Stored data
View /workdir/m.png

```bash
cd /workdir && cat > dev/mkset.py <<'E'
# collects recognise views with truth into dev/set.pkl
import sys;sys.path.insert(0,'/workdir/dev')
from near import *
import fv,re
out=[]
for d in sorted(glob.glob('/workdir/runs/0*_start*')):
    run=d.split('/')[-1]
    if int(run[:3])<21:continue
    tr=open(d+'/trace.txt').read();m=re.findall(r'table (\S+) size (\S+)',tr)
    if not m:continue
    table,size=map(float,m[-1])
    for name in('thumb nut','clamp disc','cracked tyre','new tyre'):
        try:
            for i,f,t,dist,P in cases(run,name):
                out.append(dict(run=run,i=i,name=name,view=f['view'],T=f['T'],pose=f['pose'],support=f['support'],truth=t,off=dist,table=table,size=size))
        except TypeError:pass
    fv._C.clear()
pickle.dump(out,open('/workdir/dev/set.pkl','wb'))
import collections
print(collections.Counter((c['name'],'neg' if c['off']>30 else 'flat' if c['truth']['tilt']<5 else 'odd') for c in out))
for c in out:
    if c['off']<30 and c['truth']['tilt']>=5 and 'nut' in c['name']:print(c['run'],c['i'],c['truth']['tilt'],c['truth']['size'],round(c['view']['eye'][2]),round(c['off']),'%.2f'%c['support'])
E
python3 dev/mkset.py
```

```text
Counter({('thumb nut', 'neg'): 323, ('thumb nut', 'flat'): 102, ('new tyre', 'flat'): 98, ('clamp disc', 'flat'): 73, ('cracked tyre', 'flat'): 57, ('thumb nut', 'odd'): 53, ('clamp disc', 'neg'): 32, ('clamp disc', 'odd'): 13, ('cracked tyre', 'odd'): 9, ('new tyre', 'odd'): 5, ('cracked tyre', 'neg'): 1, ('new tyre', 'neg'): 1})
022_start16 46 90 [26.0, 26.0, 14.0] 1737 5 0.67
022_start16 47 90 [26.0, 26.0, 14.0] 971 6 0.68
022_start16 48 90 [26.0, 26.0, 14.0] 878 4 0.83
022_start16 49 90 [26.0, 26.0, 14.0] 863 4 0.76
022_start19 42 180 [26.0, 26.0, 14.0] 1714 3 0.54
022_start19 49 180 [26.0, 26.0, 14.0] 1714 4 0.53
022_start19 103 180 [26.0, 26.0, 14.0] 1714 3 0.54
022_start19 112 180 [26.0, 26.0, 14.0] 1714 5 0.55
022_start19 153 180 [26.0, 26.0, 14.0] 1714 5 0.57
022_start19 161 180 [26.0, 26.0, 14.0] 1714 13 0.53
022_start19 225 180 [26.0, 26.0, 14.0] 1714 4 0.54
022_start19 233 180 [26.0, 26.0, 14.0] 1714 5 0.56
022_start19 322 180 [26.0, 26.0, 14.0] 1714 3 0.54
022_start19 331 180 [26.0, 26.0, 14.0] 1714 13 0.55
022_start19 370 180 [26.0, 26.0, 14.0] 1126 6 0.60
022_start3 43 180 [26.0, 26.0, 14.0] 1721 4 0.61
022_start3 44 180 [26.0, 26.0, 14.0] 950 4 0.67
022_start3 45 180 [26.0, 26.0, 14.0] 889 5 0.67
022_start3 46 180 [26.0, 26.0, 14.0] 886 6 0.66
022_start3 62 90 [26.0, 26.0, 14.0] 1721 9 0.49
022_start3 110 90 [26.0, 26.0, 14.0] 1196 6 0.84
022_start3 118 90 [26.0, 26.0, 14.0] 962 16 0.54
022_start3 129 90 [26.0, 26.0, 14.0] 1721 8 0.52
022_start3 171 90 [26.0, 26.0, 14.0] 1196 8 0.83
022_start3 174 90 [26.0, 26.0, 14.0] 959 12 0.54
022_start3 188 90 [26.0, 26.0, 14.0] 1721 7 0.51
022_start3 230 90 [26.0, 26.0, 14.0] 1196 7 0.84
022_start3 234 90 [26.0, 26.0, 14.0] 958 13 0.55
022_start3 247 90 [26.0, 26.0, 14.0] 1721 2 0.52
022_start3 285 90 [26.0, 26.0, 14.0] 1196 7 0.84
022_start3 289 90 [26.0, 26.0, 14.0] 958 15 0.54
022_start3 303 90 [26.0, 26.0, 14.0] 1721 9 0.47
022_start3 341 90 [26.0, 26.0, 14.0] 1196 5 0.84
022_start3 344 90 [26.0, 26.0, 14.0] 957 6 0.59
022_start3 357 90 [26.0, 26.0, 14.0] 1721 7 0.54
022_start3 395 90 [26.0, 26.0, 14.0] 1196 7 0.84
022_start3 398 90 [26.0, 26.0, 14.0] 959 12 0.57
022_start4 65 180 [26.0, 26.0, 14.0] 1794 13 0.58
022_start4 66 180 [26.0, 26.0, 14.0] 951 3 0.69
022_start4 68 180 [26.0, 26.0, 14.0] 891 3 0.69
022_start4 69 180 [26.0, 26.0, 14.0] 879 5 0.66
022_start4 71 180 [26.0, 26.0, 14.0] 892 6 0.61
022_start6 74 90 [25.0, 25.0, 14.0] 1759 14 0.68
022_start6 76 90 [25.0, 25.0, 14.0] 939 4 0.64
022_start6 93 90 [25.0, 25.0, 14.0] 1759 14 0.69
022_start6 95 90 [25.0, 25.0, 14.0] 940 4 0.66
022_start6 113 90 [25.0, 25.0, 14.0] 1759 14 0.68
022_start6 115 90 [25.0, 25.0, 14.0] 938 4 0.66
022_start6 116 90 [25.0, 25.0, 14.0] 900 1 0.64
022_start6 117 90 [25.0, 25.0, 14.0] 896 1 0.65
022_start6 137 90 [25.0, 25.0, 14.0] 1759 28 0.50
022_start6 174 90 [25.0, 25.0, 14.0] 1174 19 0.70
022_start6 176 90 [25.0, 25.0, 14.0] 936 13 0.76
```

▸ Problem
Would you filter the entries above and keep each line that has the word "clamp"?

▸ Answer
    for name in('thumb nut','clamp disc','cracked tyre','new tyre'):
Counter({('thumb nut', 'neg'): 323, ('thumb nut', 'flat'): 102, ('new tyre', 'flat'): 98, ('clamp disc', 'flat'): 73, ('cracked tyre', 'flat'): 57, ('thumb nut', 'odd'): 53, ('clamp disc', 'neg'): 32, ('clamp disc', 'odd'): 13, ('cracked tyre', 'odd'): 9, ('new tyre', 'odd'): 5, ('cracked tyre', 'neg'): 1, ('new tyre', 'neg'): 1})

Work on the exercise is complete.